Although Cacop fossils are almost exclusively from the well-known Cacops Bone Bed of the Lower Permian Arroyo Formation in Texas, some remains have also been found in Oklahoma. According to the researchers, Cacops hunted at night to avoid larger amphibian predators in the Sooner State’s habitat. It’s thought that the advanced eardrums were probably an adaptation to life on the Oklahoma dry plains. This species lived in the Early Permian, about 290 million years ago.
|Living period||Early Permian, about 295-272 million years ago|
Dimetrodon is an extinct reptile-like species of the genus non-mammalian synapsid that lived in the Early Permian, about 295-272 million years ago. It’s often mistaken for an actual dinosaur, though it became extinct 40 million years ago, before the appearance of a dinosaur. It had one of the most distinctive large neral spin sails on its back. No one knows the exact function of the unique sail; it may have helped the reptile absorb and dissipate heat, or was probably a sexually selected characteristic.

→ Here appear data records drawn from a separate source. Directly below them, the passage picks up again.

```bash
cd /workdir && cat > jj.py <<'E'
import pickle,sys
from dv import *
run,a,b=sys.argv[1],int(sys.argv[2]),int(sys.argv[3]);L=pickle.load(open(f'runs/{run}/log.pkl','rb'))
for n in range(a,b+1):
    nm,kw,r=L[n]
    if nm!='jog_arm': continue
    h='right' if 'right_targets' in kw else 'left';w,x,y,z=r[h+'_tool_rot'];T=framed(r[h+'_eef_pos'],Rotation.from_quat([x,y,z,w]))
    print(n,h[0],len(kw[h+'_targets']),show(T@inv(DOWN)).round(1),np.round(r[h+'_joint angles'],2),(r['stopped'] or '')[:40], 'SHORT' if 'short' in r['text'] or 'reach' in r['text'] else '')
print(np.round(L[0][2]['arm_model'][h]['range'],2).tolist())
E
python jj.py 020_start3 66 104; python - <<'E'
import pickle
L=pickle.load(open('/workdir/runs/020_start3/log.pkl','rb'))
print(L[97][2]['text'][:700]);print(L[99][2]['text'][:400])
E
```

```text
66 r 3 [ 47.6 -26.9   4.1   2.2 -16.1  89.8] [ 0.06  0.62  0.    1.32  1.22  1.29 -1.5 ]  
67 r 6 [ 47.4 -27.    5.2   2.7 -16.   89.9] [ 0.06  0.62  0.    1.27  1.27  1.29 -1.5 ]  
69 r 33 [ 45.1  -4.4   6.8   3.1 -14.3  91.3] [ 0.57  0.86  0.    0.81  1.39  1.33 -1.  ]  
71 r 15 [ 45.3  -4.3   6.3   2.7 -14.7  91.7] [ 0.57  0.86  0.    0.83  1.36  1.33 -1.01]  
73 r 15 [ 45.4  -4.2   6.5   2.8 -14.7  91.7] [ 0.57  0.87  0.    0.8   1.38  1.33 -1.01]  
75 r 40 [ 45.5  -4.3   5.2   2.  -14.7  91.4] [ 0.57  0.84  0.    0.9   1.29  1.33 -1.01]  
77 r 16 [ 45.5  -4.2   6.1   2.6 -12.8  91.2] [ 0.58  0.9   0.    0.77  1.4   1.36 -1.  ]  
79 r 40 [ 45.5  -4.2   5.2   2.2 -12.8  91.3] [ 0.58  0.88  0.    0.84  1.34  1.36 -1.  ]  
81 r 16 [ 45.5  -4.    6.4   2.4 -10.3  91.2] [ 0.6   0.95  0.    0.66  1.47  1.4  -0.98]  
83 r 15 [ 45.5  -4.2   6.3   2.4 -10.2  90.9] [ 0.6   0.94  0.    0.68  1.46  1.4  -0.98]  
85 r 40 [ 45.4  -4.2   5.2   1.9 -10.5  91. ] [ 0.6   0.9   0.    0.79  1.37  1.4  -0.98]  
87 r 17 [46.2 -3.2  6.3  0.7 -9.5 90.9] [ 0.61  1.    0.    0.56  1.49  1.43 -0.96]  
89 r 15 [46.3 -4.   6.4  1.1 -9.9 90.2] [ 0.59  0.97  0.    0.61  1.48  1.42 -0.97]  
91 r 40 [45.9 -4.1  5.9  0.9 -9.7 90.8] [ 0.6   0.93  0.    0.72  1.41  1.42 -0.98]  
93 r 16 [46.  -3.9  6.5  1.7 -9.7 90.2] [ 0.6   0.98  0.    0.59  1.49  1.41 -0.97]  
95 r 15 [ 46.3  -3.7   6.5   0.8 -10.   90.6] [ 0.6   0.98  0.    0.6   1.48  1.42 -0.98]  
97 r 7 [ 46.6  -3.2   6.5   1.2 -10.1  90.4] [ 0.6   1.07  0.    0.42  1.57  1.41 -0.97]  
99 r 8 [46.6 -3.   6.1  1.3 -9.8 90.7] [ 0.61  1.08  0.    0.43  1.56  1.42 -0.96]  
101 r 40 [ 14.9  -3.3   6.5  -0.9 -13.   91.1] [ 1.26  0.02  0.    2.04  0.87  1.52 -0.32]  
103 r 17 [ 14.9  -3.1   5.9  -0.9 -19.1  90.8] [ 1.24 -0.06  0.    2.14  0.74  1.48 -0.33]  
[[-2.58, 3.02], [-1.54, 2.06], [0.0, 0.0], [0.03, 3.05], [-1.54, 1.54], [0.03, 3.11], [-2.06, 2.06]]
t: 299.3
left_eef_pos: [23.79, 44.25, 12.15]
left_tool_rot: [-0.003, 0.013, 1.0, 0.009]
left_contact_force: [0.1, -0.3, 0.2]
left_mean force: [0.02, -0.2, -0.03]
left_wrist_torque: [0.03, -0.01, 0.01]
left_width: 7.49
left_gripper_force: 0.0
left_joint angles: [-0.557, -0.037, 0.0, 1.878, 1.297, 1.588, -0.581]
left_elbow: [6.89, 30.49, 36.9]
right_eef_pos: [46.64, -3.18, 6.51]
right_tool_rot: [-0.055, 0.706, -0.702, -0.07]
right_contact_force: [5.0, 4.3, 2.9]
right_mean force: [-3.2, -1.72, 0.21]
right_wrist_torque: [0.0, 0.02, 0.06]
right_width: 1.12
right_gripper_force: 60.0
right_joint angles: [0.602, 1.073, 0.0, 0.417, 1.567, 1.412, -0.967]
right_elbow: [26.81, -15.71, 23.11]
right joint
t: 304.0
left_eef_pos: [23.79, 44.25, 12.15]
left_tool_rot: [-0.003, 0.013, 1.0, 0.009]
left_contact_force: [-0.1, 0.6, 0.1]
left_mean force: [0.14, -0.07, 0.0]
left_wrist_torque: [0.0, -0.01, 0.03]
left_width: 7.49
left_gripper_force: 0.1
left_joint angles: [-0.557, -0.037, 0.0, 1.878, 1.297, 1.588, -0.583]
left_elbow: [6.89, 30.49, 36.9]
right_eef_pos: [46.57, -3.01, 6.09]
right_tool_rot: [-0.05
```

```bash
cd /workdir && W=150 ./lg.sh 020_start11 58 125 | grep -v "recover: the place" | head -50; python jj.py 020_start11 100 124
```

Most Dimetrodon species measured between 6 to 15 feet and were estimated to have weighed approximately 60 to 550 pounds. Dimetrodon fossils have been discovered in some parts of Oklahoma and can be found in the Red Bed Formation shared by Texas and Oklahoma.
|Living period||Early Permian to the Late-mid Permian -about 265 million years ago|
Cotylorhynchus is an extinct species of the synapsid clade Caseidae. It was considered a close relative of Dimetrodon and also the largest terrestrial vertebrate of the Early Permian. It had a vast barrel-shaped body, stubby legs, and a disproportionately small head.
Cotylorhynchus grew to a total length of between 14.7 and 15.7 feet, with larger species measuring up to a whopping 20 feet long. Three species of Cotylorhynchus; C. bransoni, C. romeri, and C. hancocki, have been discovered in Oklahoma and Texas.
|Living period||113 to 110 million years ago|
Sauroposeidon is an extinct species of the genus Sauropod dinosaur. It measured between 54 and 112 feet in height, with its neck extended, making it one of the tallest dinosaurs. It’s also ranked as the heaviest, with an estimated weight of up to 100 tons. The first Sauroposeidon fossils were discovered in Oklahoma in a claystone outcrop that dates the remains to about 110 million years ago, a time when Sauroposeidon diversity had greatly diminished in North America. Bobby Cross, a dog trainer, found the fossils in May 1994 at the Antlers Formation in Atoka County, Oklahoma.
|Living period||Early Cretaceous period, about 125 million years ago|
Acrocanthosaurus is a high-neural spined lizard of the early Cretaceous period, about 125 million years ago. Its fossils were discovered in Oklahoma shortly after the Second World War. It was the largest theropod known to exist, with an estimated measurement of 38 feet from snout to tail tip, and weighed about 1,000 to 2,000 pounds. Acrocanthosaurus had a long, narrow skull like most allosaurids. Its most prominent features were a row of tall neural spines on the back and a robust leg structure.
|Living period||Latest Kimmeridgian age, about 151 million years ago|
Also known as the “lord of lizard-eaters,” Saurophaganax is the official state dinosaur of Oklahoma from the latest Kimmeridgian age, about 151 million years ago. It’s considered one of the species of Allosaurus with horizontal laminae at the bases and “meat-chopper” chevrons. It measured between 34 and 43 feet in total length and had a maximum average weight of 9,400 pounds.
John Willis Stovall uncovered Saurophaganax remains between 1931 and 1932 near Kenton in Cimarron County, Oklahoma. Its skeleton is on display at the Oklahoma Museum of Natural History.